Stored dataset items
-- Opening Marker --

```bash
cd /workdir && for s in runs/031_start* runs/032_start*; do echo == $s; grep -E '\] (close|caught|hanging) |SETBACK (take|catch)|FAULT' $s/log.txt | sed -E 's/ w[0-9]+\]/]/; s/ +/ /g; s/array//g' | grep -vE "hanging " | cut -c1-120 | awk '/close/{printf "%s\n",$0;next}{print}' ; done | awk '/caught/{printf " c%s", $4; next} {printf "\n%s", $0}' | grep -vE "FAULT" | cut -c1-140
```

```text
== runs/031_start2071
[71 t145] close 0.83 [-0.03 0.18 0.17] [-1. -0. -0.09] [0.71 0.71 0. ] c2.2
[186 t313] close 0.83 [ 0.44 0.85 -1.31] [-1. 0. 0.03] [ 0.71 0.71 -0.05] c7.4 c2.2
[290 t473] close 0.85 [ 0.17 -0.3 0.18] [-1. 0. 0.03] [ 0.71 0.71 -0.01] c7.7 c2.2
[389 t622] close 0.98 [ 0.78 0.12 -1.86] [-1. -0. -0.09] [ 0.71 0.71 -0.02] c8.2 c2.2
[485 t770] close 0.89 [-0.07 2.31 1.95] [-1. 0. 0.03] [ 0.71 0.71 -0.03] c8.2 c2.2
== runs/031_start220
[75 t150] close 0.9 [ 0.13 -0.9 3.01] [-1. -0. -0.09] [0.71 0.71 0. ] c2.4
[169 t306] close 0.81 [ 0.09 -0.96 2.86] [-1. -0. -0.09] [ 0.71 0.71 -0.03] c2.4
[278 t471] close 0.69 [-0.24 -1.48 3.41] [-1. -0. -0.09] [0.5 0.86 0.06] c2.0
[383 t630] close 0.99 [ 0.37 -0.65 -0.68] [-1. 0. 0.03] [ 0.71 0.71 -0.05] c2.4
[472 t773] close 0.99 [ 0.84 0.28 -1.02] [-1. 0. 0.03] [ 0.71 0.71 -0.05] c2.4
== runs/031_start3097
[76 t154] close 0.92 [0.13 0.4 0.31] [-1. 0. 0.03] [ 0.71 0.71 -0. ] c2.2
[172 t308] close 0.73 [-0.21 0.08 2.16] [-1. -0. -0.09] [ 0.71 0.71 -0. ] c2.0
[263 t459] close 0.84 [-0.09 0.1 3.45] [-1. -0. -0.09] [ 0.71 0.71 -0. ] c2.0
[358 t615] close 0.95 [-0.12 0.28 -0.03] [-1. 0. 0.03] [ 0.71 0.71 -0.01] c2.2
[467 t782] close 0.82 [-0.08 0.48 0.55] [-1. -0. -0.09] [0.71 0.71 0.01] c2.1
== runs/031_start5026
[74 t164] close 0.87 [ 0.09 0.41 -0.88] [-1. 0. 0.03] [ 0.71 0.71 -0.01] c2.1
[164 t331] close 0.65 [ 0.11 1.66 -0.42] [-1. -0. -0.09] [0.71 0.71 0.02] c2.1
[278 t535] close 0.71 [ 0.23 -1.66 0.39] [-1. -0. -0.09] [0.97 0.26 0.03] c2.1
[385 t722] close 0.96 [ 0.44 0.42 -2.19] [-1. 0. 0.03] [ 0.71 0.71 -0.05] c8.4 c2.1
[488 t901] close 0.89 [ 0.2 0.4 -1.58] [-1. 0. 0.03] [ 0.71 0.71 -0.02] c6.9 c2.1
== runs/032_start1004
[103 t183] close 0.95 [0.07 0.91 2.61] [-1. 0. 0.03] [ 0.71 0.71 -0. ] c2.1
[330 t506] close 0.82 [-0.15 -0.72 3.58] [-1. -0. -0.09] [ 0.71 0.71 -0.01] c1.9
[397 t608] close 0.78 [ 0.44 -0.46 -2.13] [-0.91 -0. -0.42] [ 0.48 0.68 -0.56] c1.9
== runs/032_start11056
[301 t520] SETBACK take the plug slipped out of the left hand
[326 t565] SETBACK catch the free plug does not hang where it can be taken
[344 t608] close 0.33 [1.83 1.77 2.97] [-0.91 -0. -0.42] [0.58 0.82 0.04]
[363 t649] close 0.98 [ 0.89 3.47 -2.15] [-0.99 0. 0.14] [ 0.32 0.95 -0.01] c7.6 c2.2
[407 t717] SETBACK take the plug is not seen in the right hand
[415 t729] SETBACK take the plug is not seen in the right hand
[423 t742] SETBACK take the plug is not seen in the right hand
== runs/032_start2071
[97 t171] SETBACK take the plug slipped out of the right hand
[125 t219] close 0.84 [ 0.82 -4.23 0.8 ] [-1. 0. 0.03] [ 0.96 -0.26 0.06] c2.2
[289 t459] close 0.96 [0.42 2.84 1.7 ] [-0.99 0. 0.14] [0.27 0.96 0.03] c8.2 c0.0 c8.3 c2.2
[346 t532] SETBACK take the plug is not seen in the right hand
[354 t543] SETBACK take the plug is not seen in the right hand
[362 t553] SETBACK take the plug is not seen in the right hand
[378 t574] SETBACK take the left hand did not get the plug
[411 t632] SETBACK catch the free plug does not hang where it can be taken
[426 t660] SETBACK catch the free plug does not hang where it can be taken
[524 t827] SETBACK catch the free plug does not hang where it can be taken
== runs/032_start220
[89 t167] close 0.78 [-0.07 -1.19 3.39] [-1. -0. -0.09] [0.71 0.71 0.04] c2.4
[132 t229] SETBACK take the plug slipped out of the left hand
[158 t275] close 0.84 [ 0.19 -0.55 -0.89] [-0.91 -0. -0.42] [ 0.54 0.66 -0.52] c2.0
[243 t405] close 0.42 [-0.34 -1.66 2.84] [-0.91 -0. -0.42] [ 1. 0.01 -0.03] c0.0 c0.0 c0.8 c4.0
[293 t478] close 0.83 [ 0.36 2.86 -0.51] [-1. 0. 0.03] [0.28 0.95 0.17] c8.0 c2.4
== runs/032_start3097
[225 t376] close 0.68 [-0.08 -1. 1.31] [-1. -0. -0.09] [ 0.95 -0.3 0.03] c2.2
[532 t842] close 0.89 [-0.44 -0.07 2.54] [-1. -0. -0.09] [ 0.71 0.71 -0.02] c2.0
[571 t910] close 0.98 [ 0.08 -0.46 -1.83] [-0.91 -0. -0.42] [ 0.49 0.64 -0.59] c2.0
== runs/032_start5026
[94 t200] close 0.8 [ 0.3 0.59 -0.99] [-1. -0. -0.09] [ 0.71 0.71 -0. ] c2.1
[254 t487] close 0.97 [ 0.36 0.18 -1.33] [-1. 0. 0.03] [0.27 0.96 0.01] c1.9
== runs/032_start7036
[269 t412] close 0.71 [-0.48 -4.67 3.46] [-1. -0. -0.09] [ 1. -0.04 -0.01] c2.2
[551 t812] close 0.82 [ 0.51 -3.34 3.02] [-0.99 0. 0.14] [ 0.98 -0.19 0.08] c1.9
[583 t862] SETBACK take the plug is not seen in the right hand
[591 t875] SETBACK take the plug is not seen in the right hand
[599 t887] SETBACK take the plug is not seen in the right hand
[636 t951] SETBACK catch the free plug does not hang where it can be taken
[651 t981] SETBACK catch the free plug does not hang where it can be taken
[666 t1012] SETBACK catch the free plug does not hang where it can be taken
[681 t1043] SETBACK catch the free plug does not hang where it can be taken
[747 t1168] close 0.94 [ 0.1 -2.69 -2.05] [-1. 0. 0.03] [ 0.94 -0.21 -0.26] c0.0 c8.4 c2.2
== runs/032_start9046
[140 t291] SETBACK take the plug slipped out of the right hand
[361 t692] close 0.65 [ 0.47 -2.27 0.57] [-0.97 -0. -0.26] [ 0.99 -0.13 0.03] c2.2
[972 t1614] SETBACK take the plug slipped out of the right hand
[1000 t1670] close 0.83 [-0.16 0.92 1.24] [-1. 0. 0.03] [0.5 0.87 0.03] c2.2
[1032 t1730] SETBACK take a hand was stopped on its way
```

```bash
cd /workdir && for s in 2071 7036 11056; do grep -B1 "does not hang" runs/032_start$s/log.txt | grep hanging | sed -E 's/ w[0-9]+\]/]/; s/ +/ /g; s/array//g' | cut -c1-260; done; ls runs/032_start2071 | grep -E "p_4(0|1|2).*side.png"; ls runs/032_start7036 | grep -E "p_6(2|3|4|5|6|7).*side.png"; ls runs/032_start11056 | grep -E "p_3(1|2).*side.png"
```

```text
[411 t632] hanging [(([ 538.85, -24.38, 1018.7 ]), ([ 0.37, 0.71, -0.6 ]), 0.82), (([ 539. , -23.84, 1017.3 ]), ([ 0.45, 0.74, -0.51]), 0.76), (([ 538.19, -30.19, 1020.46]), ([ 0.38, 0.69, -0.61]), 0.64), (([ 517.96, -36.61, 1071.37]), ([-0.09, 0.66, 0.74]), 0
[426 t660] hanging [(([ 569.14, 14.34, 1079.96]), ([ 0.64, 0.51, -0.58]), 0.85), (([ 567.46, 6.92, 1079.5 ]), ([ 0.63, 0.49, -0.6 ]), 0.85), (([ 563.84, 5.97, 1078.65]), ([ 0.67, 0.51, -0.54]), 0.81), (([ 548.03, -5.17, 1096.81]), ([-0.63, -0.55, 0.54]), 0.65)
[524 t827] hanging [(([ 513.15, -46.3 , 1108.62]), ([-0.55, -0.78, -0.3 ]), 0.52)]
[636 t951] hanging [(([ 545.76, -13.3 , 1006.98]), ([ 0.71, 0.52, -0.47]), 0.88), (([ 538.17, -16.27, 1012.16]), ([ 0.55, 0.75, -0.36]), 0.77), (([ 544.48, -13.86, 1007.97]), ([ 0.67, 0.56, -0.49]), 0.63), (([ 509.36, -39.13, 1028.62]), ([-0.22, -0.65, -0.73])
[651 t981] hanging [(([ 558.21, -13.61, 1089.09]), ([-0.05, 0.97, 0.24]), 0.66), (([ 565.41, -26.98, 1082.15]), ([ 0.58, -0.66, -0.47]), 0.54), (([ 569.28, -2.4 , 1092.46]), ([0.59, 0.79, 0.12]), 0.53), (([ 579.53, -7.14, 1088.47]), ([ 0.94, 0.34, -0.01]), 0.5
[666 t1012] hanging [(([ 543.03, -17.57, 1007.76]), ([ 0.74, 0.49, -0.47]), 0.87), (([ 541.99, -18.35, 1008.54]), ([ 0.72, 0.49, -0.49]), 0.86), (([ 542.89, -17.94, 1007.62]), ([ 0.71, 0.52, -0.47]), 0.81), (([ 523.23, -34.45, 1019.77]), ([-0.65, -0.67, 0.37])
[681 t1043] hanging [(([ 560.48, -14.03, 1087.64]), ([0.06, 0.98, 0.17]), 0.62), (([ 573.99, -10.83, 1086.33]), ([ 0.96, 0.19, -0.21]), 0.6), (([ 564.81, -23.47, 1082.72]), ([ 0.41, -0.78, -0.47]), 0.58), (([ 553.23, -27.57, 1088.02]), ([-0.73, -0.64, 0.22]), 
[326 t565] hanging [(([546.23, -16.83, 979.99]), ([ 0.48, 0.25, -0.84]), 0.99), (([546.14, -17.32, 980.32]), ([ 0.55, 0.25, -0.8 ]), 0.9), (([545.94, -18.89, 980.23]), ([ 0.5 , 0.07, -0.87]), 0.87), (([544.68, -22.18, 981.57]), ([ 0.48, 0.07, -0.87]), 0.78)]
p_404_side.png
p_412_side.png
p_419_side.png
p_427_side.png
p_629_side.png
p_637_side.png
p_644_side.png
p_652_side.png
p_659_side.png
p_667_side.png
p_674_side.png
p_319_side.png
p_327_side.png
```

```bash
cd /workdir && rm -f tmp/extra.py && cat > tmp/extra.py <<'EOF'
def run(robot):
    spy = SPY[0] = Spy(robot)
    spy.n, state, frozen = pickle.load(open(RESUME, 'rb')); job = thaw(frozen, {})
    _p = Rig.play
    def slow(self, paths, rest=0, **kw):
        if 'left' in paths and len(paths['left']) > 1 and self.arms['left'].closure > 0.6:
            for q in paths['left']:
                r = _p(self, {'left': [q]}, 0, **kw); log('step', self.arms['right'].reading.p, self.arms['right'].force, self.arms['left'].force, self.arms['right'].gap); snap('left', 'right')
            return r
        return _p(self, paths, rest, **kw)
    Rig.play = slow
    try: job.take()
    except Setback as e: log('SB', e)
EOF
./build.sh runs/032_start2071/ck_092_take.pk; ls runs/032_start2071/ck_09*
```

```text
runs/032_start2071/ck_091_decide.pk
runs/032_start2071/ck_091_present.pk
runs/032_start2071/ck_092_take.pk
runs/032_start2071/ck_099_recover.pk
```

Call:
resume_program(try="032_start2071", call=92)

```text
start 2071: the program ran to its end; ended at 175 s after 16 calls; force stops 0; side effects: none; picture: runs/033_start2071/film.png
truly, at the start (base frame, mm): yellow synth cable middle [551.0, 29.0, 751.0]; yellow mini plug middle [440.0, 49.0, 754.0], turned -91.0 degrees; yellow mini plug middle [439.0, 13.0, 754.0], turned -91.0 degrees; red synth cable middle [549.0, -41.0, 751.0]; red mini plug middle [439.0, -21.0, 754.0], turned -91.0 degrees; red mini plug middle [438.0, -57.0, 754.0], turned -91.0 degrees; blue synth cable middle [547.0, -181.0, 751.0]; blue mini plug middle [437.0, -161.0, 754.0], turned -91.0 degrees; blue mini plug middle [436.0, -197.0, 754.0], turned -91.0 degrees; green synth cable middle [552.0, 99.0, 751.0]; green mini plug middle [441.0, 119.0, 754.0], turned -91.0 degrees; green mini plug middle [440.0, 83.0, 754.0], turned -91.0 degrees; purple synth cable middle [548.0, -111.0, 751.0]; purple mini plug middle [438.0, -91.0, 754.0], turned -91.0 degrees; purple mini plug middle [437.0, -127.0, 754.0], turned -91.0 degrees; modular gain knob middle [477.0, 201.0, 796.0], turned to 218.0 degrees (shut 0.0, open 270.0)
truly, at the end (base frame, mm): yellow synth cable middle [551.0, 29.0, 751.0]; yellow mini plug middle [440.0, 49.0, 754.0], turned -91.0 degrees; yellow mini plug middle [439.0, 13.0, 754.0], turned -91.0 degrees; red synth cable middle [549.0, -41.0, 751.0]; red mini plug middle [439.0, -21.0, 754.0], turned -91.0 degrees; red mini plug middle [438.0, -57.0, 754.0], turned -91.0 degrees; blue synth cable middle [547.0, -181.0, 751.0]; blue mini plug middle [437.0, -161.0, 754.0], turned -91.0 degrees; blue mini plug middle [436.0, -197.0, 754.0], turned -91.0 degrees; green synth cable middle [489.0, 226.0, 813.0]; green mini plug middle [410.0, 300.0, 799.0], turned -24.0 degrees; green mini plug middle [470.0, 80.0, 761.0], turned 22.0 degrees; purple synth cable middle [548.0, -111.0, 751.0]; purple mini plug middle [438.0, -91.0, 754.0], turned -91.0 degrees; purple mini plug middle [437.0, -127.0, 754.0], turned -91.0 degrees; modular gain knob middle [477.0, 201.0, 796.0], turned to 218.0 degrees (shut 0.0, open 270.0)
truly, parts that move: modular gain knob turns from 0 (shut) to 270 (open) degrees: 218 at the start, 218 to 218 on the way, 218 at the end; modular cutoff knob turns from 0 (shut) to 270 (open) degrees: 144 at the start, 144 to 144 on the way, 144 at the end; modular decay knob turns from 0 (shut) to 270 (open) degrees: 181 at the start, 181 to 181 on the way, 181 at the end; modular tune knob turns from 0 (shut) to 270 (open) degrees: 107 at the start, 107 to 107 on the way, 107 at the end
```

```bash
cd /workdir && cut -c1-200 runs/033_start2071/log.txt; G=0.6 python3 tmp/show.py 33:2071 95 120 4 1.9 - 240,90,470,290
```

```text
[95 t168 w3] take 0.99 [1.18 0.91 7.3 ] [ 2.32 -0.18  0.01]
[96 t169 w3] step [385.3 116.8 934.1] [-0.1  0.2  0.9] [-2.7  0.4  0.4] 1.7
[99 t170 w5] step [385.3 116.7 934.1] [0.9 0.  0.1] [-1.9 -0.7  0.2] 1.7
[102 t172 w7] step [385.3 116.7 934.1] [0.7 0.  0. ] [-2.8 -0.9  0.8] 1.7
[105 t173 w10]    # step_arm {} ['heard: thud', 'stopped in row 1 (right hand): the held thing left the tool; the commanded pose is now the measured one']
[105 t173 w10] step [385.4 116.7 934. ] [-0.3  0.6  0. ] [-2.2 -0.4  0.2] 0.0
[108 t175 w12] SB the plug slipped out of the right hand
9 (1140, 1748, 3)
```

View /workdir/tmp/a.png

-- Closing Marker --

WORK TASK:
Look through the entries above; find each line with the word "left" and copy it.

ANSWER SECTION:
[301 t520] SETBACK take the plug slipped out of the left hand
[378 t574] SETBACK take the left hand did not get the plug
[132 t229] SETBACK take the plug slipped out of the left hand
        if 'left' in paths and len(paths['left']) > 1 and self.arms['left'].closure > 0.6:
            for q in paths['left']:
                r = _p(self, {'left': [q]}, 0, **kw); log('step', self.arms['right'].reading.p, self.arms['right'].force, self.arms['left'].force, self.arms['right'].gap); snap('left', 'right')
[105 t173 w10]    # step_arm {} ['heard: thud', 'stopped in row 1 (right hand): the held thing left the tool; the commanded pose is now the measured one']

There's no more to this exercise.